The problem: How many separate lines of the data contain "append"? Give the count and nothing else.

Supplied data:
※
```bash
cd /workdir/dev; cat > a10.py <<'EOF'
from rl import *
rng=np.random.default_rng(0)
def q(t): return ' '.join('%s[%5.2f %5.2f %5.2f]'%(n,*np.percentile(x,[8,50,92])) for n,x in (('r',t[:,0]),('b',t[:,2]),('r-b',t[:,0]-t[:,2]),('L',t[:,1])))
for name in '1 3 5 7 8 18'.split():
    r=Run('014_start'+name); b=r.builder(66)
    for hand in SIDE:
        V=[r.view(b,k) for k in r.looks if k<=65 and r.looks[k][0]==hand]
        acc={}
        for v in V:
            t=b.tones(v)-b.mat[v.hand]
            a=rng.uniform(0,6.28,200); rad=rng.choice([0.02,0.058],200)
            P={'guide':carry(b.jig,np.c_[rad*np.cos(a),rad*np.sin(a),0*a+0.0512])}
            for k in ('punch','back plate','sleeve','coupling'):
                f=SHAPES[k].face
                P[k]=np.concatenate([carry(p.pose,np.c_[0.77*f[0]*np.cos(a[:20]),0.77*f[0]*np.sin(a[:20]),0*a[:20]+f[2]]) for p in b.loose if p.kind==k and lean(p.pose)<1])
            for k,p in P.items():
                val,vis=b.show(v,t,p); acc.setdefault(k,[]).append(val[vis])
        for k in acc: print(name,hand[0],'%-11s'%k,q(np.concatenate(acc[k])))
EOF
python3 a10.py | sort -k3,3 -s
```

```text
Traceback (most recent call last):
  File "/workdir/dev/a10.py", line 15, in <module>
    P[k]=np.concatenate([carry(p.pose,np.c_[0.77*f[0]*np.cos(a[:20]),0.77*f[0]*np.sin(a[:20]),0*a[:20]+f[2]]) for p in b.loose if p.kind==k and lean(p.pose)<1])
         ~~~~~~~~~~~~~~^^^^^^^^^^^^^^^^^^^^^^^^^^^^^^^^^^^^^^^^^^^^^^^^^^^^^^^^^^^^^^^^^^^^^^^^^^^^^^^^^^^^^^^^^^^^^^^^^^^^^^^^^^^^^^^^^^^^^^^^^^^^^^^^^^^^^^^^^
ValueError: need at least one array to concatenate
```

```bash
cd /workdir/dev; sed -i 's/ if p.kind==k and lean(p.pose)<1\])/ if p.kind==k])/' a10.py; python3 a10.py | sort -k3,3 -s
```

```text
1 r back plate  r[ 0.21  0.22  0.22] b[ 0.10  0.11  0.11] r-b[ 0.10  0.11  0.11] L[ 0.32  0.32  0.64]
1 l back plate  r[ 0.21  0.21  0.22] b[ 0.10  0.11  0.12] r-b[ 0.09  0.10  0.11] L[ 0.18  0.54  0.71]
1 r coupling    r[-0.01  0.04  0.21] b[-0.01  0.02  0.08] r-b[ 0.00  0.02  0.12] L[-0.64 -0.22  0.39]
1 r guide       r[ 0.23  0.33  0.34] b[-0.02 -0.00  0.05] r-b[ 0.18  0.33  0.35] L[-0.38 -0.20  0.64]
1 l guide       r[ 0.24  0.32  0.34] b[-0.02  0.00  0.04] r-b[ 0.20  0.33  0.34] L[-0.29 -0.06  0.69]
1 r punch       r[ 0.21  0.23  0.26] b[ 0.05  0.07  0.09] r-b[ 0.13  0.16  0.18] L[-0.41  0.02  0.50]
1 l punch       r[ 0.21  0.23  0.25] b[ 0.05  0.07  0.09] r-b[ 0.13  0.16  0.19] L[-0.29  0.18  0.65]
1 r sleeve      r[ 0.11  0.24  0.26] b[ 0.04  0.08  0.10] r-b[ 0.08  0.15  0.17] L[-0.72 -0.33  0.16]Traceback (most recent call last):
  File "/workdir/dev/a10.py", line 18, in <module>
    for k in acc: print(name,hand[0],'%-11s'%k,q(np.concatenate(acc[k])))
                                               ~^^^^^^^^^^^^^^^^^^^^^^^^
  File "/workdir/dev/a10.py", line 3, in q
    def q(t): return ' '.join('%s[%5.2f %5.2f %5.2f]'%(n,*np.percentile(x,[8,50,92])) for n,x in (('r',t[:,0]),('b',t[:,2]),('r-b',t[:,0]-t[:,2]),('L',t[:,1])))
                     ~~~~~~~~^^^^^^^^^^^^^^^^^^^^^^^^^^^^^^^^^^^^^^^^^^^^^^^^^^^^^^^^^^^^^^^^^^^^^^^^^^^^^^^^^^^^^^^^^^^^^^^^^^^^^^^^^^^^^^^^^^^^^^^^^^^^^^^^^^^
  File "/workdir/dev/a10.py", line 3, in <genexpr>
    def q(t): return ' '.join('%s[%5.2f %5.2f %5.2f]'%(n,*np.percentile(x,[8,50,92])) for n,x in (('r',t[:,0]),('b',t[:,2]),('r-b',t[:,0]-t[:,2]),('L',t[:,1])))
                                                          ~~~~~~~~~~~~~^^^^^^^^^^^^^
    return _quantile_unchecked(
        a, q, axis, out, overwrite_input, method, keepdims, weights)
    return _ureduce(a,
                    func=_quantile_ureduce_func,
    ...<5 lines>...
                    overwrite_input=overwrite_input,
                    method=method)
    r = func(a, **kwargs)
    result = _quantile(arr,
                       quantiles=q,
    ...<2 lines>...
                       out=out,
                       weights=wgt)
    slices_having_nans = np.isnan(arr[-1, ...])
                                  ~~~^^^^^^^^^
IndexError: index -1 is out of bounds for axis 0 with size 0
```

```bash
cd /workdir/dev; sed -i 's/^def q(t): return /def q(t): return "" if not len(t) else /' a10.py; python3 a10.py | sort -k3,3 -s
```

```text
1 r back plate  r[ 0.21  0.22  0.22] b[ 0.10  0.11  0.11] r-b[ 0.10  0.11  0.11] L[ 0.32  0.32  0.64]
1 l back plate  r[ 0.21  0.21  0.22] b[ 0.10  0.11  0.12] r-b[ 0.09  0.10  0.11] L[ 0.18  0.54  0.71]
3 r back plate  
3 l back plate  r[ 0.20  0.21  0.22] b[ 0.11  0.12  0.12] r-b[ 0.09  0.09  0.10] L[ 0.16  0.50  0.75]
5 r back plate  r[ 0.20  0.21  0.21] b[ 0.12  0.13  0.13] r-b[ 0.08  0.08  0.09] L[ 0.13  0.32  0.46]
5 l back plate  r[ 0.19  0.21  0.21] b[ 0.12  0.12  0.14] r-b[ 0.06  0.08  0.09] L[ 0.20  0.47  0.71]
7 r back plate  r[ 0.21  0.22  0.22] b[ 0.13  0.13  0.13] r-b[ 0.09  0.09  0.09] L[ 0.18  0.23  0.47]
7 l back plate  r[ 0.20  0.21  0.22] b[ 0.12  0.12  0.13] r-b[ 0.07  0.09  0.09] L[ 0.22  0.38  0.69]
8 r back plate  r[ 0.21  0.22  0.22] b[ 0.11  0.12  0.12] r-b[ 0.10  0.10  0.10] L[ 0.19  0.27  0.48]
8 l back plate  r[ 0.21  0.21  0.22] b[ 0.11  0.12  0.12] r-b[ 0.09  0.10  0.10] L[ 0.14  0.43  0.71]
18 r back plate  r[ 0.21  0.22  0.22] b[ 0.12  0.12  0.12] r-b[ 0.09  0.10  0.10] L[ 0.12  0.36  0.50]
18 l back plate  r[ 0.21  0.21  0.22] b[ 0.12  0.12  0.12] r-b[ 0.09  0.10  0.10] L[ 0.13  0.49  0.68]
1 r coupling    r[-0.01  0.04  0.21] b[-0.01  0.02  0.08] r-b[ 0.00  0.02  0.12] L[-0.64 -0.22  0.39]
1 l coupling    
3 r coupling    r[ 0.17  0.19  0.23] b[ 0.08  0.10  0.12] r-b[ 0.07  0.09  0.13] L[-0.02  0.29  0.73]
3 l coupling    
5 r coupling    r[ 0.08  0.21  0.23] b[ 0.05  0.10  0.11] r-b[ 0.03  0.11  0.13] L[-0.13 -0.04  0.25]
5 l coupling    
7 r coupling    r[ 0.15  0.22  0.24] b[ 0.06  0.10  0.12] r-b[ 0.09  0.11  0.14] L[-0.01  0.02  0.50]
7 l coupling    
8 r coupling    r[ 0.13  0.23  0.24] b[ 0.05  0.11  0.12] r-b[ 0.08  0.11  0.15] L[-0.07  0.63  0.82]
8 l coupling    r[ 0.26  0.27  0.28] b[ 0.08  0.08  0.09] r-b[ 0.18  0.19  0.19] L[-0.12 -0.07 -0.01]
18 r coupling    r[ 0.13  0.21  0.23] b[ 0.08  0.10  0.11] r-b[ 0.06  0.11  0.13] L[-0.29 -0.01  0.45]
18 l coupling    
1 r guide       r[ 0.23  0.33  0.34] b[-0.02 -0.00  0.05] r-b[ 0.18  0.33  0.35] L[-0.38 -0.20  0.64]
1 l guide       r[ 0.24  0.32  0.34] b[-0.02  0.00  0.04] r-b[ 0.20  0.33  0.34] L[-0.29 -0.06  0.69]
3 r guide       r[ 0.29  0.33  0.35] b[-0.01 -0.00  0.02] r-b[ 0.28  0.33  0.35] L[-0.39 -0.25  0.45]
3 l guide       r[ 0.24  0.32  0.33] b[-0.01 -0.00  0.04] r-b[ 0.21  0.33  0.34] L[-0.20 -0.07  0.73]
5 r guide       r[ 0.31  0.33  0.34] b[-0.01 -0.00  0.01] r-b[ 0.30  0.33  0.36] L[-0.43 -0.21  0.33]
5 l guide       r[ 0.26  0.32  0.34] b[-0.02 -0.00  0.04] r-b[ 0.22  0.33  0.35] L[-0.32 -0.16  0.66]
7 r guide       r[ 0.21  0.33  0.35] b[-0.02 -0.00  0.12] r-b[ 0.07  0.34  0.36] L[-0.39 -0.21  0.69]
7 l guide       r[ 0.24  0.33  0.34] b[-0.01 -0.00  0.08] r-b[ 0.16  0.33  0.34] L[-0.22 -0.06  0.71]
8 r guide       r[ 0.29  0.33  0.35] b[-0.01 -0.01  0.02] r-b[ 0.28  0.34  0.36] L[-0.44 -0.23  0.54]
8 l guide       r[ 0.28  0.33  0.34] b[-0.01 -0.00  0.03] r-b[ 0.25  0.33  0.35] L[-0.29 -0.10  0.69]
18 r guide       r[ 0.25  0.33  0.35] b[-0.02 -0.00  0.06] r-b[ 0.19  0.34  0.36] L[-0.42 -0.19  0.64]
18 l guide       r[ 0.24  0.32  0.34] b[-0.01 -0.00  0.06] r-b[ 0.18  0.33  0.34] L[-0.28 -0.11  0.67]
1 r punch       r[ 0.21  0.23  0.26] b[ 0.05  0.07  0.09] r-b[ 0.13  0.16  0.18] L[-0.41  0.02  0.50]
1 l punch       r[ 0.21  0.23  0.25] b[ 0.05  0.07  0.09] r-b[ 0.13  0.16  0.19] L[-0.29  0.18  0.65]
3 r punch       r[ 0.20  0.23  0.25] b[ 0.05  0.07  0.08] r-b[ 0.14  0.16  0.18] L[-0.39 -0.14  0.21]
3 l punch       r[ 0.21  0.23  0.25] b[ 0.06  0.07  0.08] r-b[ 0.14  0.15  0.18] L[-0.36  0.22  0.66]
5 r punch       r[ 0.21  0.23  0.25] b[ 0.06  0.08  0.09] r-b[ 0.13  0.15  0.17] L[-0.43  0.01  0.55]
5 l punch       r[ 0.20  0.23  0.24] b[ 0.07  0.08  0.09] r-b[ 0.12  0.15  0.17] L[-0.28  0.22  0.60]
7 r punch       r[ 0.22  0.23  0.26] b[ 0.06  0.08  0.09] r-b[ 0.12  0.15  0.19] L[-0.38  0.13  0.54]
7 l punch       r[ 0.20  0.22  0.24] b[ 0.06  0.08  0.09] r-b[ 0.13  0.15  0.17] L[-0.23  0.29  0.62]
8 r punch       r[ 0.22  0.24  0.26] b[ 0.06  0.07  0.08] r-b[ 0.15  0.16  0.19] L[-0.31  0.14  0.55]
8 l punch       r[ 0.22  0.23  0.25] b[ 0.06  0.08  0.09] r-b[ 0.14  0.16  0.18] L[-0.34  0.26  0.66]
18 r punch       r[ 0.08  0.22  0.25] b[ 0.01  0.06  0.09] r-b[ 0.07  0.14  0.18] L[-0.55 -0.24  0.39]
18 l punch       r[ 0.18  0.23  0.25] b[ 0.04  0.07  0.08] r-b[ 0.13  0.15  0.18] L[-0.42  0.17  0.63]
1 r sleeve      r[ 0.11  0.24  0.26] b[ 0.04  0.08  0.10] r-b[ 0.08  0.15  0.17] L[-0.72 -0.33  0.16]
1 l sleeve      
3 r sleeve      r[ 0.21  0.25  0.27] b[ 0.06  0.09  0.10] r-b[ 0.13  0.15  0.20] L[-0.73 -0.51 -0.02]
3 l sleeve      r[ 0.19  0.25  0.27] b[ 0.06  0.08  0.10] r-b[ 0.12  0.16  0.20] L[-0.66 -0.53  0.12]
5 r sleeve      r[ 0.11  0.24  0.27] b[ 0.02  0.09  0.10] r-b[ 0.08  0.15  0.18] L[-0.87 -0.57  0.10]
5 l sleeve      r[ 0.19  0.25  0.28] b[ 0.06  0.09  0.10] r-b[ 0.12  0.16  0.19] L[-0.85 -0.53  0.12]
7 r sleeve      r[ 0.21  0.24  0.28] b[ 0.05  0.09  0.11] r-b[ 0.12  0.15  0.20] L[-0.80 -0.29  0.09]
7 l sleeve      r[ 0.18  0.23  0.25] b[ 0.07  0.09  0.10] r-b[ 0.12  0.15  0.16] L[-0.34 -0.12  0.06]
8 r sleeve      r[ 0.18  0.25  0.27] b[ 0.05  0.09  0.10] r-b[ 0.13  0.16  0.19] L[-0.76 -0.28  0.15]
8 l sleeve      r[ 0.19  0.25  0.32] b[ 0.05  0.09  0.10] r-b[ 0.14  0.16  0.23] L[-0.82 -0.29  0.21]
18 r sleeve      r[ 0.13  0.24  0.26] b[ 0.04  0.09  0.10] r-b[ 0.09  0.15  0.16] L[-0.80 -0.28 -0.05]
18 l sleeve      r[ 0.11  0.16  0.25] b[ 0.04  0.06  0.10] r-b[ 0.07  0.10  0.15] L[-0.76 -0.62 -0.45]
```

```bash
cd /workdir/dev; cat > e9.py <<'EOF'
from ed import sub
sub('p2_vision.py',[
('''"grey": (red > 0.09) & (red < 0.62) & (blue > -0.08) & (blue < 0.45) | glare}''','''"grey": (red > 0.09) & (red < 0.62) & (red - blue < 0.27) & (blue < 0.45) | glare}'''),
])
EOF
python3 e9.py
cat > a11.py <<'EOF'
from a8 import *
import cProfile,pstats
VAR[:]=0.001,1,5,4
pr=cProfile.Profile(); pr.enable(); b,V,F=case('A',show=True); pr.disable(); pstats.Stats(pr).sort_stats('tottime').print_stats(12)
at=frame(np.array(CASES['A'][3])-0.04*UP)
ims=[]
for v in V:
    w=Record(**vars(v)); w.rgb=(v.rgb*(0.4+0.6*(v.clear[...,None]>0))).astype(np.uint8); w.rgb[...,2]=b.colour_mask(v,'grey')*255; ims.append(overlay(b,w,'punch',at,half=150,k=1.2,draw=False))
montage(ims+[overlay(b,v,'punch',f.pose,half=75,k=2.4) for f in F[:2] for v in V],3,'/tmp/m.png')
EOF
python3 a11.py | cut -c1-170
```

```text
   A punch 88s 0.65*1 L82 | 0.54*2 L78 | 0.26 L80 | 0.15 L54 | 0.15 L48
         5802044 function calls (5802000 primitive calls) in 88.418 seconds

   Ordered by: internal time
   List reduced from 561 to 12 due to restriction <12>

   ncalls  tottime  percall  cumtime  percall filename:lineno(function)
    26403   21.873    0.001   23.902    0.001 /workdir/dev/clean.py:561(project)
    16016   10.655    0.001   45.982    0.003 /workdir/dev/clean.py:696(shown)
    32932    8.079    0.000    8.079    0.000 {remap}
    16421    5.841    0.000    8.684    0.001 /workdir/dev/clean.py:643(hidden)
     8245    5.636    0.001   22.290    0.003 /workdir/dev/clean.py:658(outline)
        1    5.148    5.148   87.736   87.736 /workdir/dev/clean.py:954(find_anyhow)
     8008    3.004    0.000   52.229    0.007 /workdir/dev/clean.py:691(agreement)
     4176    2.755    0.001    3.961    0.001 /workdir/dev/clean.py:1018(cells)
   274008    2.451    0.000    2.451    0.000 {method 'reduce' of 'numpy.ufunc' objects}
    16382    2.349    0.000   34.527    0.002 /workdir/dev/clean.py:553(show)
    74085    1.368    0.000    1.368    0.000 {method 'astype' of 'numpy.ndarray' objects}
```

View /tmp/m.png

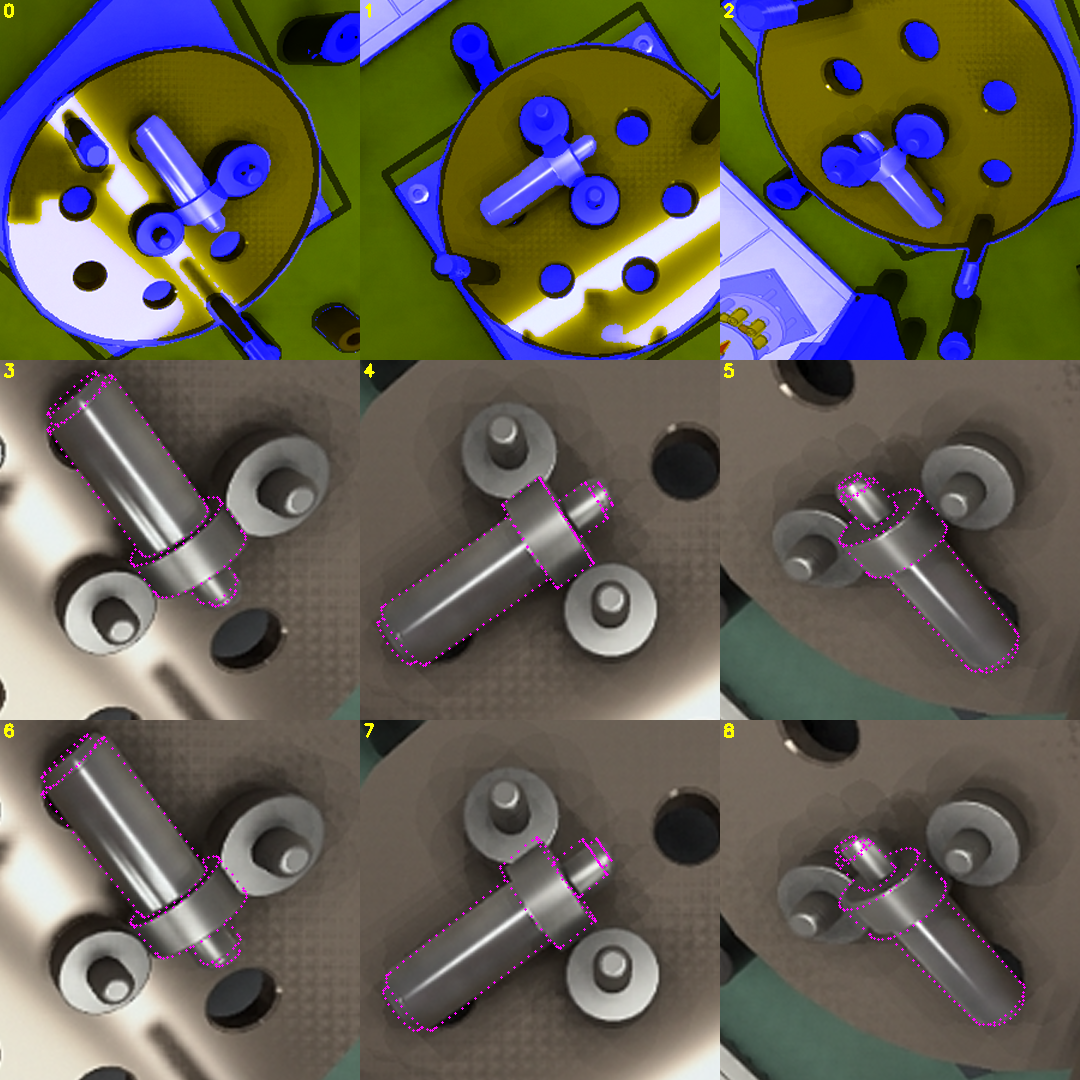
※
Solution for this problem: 2